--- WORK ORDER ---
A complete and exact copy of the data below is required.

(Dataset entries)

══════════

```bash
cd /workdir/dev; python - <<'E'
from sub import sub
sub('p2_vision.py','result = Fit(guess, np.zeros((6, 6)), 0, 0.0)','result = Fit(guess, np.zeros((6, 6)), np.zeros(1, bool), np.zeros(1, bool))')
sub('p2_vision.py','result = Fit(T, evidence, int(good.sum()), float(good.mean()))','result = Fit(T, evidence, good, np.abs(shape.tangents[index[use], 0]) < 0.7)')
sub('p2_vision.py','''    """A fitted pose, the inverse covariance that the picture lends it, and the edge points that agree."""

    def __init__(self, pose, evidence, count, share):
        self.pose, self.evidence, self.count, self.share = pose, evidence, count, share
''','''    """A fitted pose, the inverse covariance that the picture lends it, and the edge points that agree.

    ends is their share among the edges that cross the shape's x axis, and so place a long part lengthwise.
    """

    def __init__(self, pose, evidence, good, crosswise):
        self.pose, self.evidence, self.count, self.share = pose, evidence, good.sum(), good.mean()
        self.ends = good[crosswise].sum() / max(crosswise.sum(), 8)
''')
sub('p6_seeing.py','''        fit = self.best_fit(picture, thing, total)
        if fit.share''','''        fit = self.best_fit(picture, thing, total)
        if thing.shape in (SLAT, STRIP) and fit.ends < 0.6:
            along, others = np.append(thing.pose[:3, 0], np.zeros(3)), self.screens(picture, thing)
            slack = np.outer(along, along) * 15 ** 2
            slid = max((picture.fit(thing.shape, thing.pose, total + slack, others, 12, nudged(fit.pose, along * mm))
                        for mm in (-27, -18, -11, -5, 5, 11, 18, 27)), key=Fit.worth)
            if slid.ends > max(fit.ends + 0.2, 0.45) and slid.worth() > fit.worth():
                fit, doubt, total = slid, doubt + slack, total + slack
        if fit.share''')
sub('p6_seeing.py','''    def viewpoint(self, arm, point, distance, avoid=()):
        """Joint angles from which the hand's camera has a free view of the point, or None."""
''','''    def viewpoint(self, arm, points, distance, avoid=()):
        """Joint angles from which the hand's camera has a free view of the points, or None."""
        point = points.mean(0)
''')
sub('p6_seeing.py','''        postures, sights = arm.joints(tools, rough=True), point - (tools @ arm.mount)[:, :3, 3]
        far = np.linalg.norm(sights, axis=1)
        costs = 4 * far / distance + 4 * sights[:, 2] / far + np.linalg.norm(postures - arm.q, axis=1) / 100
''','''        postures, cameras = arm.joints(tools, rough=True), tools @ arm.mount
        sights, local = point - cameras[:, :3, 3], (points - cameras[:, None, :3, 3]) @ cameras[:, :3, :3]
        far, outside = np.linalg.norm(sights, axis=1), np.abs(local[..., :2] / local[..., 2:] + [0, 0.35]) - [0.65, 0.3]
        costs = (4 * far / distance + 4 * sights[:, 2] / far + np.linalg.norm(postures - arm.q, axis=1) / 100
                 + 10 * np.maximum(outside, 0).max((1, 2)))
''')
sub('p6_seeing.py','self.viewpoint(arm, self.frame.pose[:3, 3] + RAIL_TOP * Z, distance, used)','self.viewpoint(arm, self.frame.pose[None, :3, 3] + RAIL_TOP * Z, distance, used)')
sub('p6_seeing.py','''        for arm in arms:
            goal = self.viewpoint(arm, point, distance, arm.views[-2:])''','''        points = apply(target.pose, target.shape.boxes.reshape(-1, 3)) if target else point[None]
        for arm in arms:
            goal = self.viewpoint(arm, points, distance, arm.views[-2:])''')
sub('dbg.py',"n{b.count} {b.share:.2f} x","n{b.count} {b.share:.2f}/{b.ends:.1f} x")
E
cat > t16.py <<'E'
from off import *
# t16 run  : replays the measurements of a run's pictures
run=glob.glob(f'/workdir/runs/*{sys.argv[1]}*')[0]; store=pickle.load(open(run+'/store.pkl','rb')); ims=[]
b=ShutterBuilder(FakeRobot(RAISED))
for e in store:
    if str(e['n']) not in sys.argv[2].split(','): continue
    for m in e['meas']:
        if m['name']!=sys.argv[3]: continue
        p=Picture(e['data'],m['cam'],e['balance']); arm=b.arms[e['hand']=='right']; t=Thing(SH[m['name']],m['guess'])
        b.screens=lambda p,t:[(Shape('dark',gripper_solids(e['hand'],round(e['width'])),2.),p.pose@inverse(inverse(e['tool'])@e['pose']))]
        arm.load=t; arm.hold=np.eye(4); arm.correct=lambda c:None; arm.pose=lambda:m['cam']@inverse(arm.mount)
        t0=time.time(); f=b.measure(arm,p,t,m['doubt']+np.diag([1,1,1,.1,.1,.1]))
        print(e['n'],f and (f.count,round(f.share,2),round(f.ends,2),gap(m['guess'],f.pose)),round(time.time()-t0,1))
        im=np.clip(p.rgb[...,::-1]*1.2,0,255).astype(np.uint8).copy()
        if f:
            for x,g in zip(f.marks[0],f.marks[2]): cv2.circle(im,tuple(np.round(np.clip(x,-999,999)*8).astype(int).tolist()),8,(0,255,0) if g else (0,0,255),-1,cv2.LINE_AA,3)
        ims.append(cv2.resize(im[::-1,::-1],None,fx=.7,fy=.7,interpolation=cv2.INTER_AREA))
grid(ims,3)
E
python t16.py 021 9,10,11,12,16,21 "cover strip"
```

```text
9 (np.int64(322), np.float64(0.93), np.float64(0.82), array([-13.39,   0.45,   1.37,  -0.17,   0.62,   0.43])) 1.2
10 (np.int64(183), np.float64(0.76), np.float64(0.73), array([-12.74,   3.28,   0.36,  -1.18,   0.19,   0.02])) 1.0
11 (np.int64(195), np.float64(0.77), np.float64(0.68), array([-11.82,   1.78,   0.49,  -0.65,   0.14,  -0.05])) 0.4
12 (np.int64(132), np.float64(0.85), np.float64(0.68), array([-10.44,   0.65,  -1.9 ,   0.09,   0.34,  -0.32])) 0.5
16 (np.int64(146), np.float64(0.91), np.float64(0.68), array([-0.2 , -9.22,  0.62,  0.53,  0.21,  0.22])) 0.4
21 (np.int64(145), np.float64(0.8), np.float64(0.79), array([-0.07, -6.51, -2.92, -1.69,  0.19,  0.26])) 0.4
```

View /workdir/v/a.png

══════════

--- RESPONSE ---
```bash
cd /workdir/dev; python - <<'E'
from sub import sub
sub('p2_vision.py','result = Fit(guess, np.zeros((6, 6)), 0, 0.0)','result = Fit(guess, np.zeros((6, 6)), np.zeros(1, bool), np.zeros(1, bool))')
sub('p2_vision.py','result = Fit(T, evidence, int(good.sum()), float(good.mean()))','result = Fit(T, evidence, good, np.abs(shape.tangents[index[use], 0]) < 0.7)')
sub('p2_vision.py','''    """A fitted pose, the inverse covariance that the picture lends it, and the edge points that agree."""

    def __init__(self, pose, evidence, count, share):
        self.pose, self.evidence, self.count, self.share = pose, evidence, count, share
''','''    """A fitted pose, the inverse covariance that the picture lends it, and the edge points that agree.

    ends is their share among the edges that cross the shape's x axis, and so place a long part lengthwise.
    """

    def __init__(self, pose, evidence, good, crosswise):
        self.pose, self.evidence, self.count, self.share = pose, evidence, good.sum(), good.mean()
        self.ends = good[crosswise].sum() / max(crosswise.sum(), 8)
''')
sub('p6_seeing.py','''        fit = self.best_fit(picture, thing, total)
        if fit.share''','''        fit = self.best_fit(picture, thing, total)
        if thing.shape in (SLAT, STRIP) and fit.ends < 0.6:
            along, others = np.append(thing.pose[:3, 0], np.zeros(3)), self.screens(picture, thing)
            slack = np.outer(along, along) * 15 ** 2
            slid = max((picture.fit(thing.shape, thing.pose, total + slack, others, 12, nudged(fit.pose, along * mm))
                        for mm in (-27, -18, -11, -5, 5, 11, 18, 27)), key=Fit.worth)
            if slid.ends > max(fit.ends + 0.2, 0.45) and slid.worth() > fit.worth():
                fit, doubt, total = slid, doubt + slack, total + slack
        if fit.share''')
sub('p6_seeing.py','''    def viewpoint(self, arm, point, distance, avoid=()):
        """Joint angles from which the hand's camera has a free view of the point, or None."""
''','''    def viewpoint(self, arm, points, distance, avoid=()):
        """Joint angles from which the hand's camera has a free view of the points, or None."""
        point = points.mean(0)
''')
sub('p6_seeing.py','''        postures, sights = arm.joints(tools, rough=True), point - (tools @ arm.mount)[:, :3, 3]
        far = np.linalg.norm(sights, axis=1)
        costs = 4 * far / distance + 4 * sights[:, 2] / far + np.linalg.norm(postures - arm.q, axis=1) / 100
''','''        postures, cameras = arm.joints(tools, rough=True), tools @ arm.mount
        sights, local = point - cameras[:, :3, 3], (points - cameras[:, None, :3, 3]) @ cameras[:, :3, :3]
        far, outside = np.linalg.norm(sights, axis=1), np.abs(local[..., :2] / local[..., 2:] + [0, 0.35]) - [0.65, 0.3]
        costs = (4 * far / distance + 4 * sights[:, 2] / far + np.linalg.norm(postures - arm.q, axis=1) / 100
                 + 10 * np.maximum(outside, 0).max((1, 2)))
''')
sub('p6_seeing.py','self.viewpoint(arm, self.frame.pose[:3, 3] + RAIL_TOP * Z, distance, used)','self.viewpoint(arm, self.frame.pose[None, :3, 3] + RAIL_TOP * Z, distance, used)')
sub('p6_seeing.py','''        for arm in arms:
            goal = self.viewpoint(arm, point, distance, arm.views[-2:])''','''        points = apply(target.pose, target.shape.boxes.reshape(-1, 3)) if target else point[None]
        for arm in arms:
            goal = self.viewpoint(arm, points, distance, arm.views[-2:])''')
sub('dbg.py',"n{b.count} {b.share:.2f} x","n{b.count} {b.share:.2f}/{b.ends:.1f} x")
E
cat > t16.py <<'E'
from off import *
# t16 run  : replays the measurements of a run's pictures
run=glob.glob(f'/workdir/runs/*{sys.argv[1]}*')[0]; store=pickle.load(open(run+'/store.pkl','rb')); ims=[]
b=ShutterBuilder(FakeRobot(RAISED))
for e in store:
    if str(e['n']) not in sys.argv[2].split(','): continue
    for m in e['meas']:
        if m['name']!=sys.argv[3]: continue
        p=Picture(e['data'],m['cam'],e['balance']); arm=b.arms[e['hand']=='right']; t=Thing(SH[m['name']],m['guess'])
        b.screens=lambda p,t:[(Shape('dark',gripper_solids(e['hand'],round(e['width'])),2.),p.pose@inverse(inverse(e['tool'])@e['pose']))]
        arm.load=t; arm.hold=np.eye(4); arm.correct=lambda c:None; arm.pose=lambda:m['cam']@inverse(arm.mount)
        t0=time.time(); f=b.measure(arm,p,t,m['doubt']+np.diag([1,1,1,.1,.1,.1]))
        print(e['n'],f and (f.count,round(f.share,2),round(f.ends,2),gap(m['guess'],f.pose)),round(time.time()-t0,1))
        im=np.clip(p.rgb[...,::-1]*1.2,0,255).astype(np.uint8).copy()
        if f:
            for x,g in zip(f.marks[0],f.marks[2]): cv2.circle(im,tuple(np.round(np.clip(x,-999,999)*8).astype(int).tolist()),8,(0,255,0) if g else (0,0,255),-1,cv2.LINE_AA,3)
        ims.append(cv2.resize(im[::-1,::-1],None,fx=.7,fy=.7,interpolation=cv2.INTER_AREA))
grid(ims,3)
E
python t16.py 021 9,10,11,12,16,21 "cover strip"
```

```text
9 (np.int64(322), np.float64(0.93), np.float64(0.82), array([-13.39,   0.45,   1.37,  -0.17,   0.62,   0.43])) 1.2
10 (np.int64(183), np.float64(0.76), np.float64(0.73), array([-12.74,   3.28,   0.36,  -1.18,   0.19,   0.02])) 1.0
11 (np.int64(195), np.float64(0.77), np.float64(0.68), array([-11.82,   1.78,   0.49,  -0.65,   0.14,  -0.05])) 0.4
12 (np.int64(132), np.float64(0.85), np.float64(0.68), array([-10.44,   0.65,  -1.9 ,   0.09,   0.34,  -0.32])) 0.5
16 (np.int64(146), np.float64(0.91), np.float64(0.68), array([-0.2 , -9.22,  0.62,  0.53,  0.21,  0.22])) 0.4
21 (np.int64(145), np.float64(0.8), np.float64(0.79), array([-0.07, -6.51, -2.92, -1.69,  0.19,  0.26])) 0.4
```

View /workdir/v/a.png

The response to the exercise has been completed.